Taxpayers could end up paying much more than the £2.9bn ($4.7bn) originally estimated by the Ministry of Defence for the next generation of aircraft carrier.
The Financial Times has said the final cost of two state-of-the-art carriers being built by BAE Systems could reach £4bn.
A Ministry of Defence spokesman admitted the final cost of the project could be higher than originally thought.
But he said it would not be known for certain until spring 2004, when the designs had been finalised.
"We are in the middle of an assessment phase," he told BBC News Online.
He also played down the FT's claim that the carriers would have to be simplified and shrunk to meet budget restrictions.
"The various options don't necessarily mean a smaller aircraft carrier."

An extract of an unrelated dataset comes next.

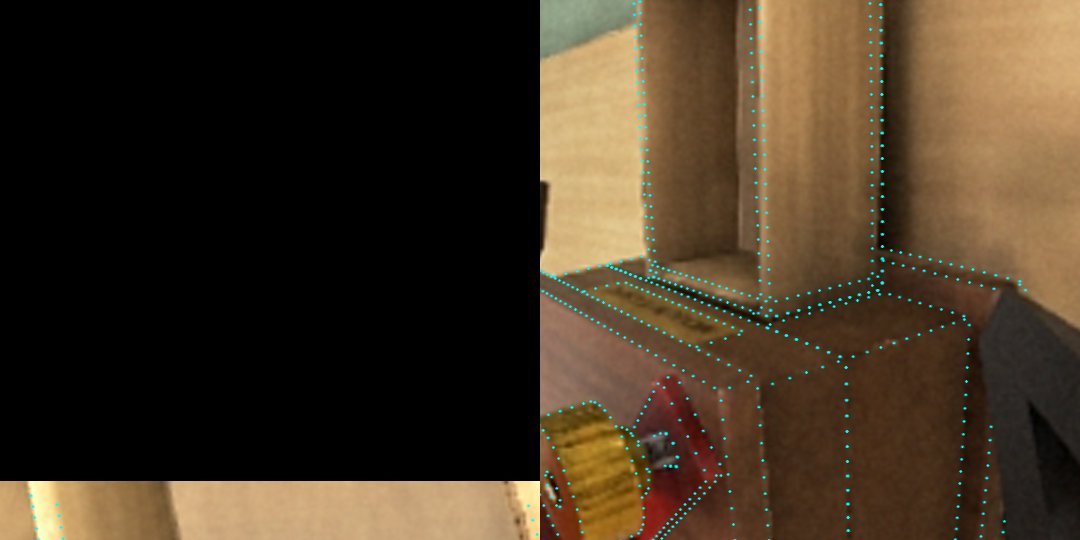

Lead contractor BAE Systems hit back at the FT's claim that it could not build the two ships to the original budget.
"We have never given a firm price," said a BAE spokesman.
"There have been lots of figures flying around, but they are only rough estimates."
BAE has been stung by criticism in the past for cost overruns on defence projects.
Earlier this year, the government was forced to pay £700m to bail BAE out after cost overruns on the Nimrod maritime patrol aircraft.
The UK defence giant was awarded the lead role on the carrier project after a battle with French contractor Thales.
The two companies have since formed a 300-strong project team to assess the requirements of the Royal Navy and put a final cost on the proposal.
At the time, analysts warned the government's decision to select the larger Thales design in preference to BAE's could cause complications.
According to the Financial Times, quoting an MoD source, the Royal Navy may have to accept a smaller design if it wants to stay within the initial budget estimates.
Originally the plan was for the warships to carry 48 aircraft, the FT said, yet smaller ships could carry only 20.
The paper added that the MoD is concerned that a reduction in the size of the aircraft carriers would limit their effectiveness and ability to "project power".
It said the decision could also affect Britain's commitment to the F-35 Joint Strike Fighter, a linked programme with the US, which are planned to be carried on the carriers.
Prime Minister Tony Blair is this week expected to push for greater UK access to US military secrets, potentially clearing the way for a merger between BAE and a US defence giant.